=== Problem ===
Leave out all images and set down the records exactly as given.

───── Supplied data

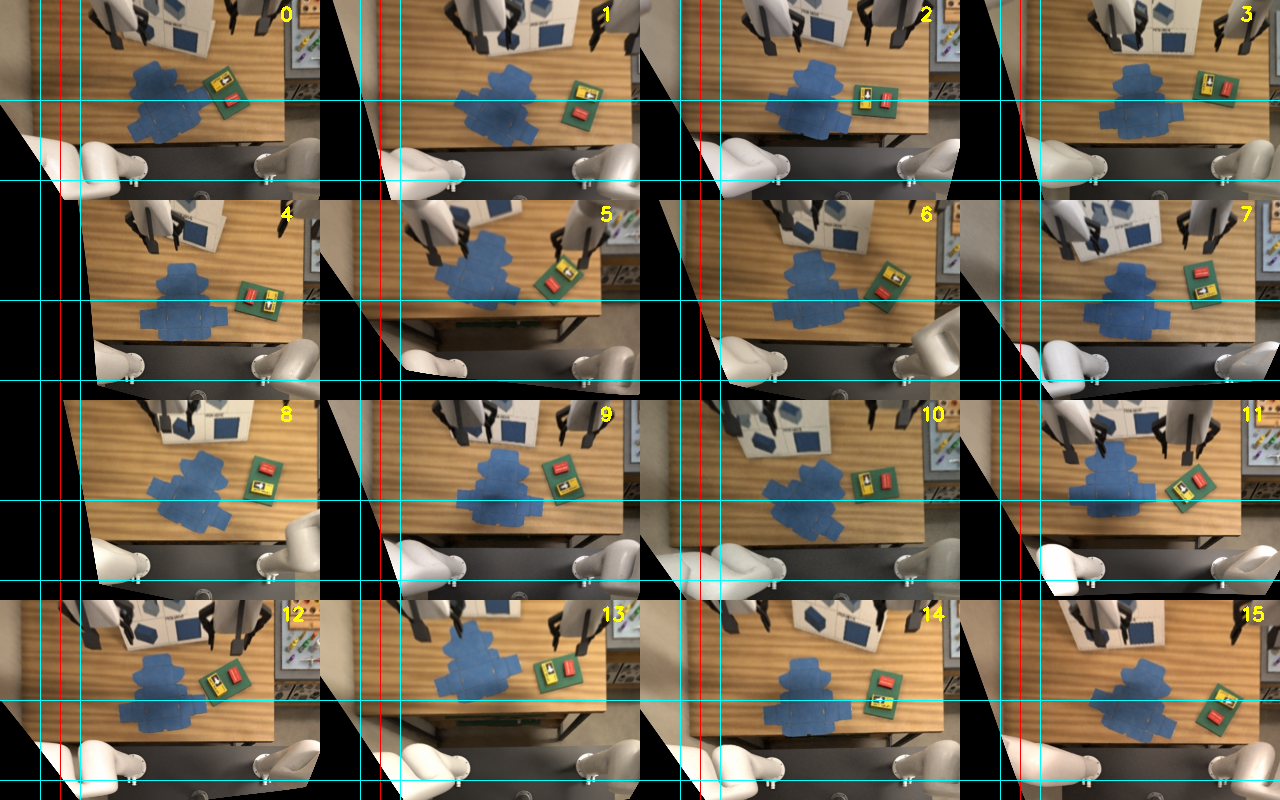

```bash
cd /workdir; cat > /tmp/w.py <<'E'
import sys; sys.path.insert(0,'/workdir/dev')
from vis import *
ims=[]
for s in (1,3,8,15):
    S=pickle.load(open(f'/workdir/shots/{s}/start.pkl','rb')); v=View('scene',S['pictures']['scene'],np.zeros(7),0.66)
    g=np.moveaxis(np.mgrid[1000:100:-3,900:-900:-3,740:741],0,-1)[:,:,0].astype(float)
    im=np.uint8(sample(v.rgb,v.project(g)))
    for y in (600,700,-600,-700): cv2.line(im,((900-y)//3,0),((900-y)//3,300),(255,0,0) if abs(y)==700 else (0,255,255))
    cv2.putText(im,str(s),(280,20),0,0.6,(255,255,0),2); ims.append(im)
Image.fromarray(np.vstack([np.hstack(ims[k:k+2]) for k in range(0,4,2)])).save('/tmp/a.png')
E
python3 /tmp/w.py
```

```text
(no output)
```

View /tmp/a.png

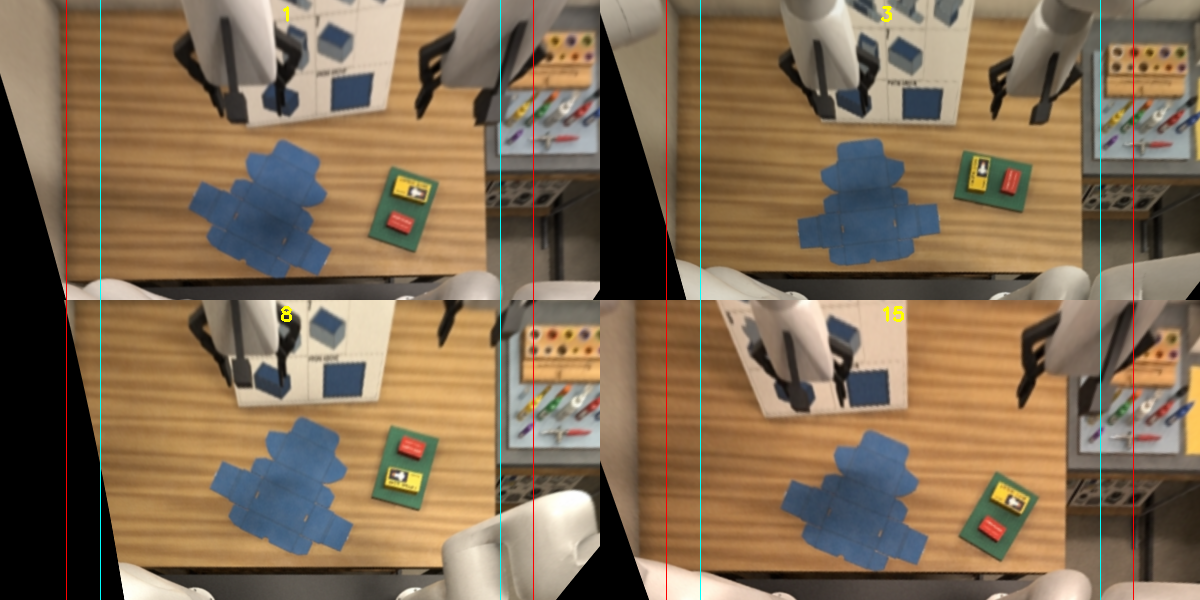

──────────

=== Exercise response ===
```bash
cd /workdir; cat > /tmp/w.py <<'E'
import sys; sys.path.insert(0,'/workdir/dev')
from vis import *
ims=[]
for s in (1,3,8,15):
    S=pickle.load(open(f'/workdir/shots/{s}/start.pkl','rb')); v=View('scene',S['pictures']['scene'],np.zeros(7),0.66)
    g=np.moveaxis(np.mgrid[1000:100:-3,900:-900:-3,740:741],0,-1)[:,:,0].astype(float)
    im=np.uint8(sample(v.rgb,v.project(g)))
    for y in (600,700,-600,-700): cv2.line(im,((900-y)//3,0),((900-y)//3,300),(255,0,0) if abs(y)==700 else (0,255,255))
    cv2.putText(im,str(s),(280,20),0,0.6,(255,255,0),2); ims.append(im)
Image.fromarray(np.vstack([np.hstack(ims[k:k+2]) for k in range(0,4,2)])).save('/tmp/a.png')
E
python3 /tmp/w.py
```

```text
(no output)
```

View /tmp/a.png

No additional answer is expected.